I'm up to my ears in browns, all the time... all sorts. All free. I stockpile browns, so I never get stuck with excess green. Not that I ever would, greens are my limiting factor; small amounts go in existing hot piles, large loads of them are used as an excuse to start another hot pile. (I have room for three piles in my hot cage, with an empty slot reserved for flipping.)

When my hot piles get to a mostly finished state, they go to the *sifting table*...wheel barrow goes underneath, easy on my back. Whatever does not fall through 1/4" mesh, gets incorporated into the next new pile where it will vanish into mix. (also makes a great activator) If its late in the fall, I switch to 1/2" mesh.

Sawdust ROCKS!
(When shopping for a chain saw, nothing beats a Stihl.)

If your pile is still cooking, staying hot...I would let it cook as it is. I would not add any new ingredients. That is a perfect excuse to start a brand new hotpile. But thats me...

(I don't flip until I see the temp drop by a whole degree...but when I do flip, it's treated like a good workout.

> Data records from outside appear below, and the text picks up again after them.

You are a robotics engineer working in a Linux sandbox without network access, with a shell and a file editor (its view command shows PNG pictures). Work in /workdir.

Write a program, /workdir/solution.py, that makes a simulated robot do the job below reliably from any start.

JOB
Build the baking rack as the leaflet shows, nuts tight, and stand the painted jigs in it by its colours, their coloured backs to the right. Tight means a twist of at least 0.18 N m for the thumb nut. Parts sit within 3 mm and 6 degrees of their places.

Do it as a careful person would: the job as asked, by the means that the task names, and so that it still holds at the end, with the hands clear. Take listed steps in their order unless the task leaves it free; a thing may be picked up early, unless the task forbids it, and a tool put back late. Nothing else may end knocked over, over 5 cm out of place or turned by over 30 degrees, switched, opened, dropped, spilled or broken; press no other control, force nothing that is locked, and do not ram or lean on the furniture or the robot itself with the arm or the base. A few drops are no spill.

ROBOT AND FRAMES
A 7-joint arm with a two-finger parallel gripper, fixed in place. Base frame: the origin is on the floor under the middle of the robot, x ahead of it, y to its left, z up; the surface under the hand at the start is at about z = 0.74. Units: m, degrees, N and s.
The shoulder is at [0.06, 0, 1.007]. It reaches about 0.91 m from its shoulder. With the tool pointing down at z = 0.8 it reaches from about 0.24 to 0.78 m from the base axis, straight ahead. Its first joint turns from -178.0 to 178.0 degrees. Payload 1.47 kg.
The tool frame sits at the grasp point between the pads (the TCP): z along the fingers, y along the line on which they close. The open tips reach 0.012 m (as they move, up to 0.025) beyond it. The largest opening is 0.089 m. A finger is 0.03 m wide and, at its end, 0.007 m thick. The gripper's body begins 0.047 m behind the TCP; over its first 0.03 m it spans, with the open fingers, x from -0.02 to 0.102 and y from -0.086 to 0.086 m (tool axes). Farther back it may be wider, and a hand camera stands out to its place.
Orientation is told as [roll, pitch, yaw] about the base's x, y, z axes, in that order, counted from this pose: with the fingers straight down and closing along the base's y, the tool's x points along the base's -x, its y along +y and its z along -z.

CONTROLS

I especially look forward to flipping the piles...)

And I'm also a fan of continuous batch processing, only mine doesn't go in a straight line, it goes in a circle. I've technically got room for 4 piles, but only keep a maximum of 3 at one time. Pile #3 gets flipped into the empty slot, #2 gets flipped into #3's old spot, #1 goes where #2 was...etc. Always leaving one slot uninhabited. Naturally, the oldest pile goes to the sifting table first, leaving another slot open - which becomes an excuse to start a new pile in the 'old' empty slot. (that way, the unfinished remains of the recently sifted pile have a fresh pile to innoculate...and the piles stay in order, according to age.)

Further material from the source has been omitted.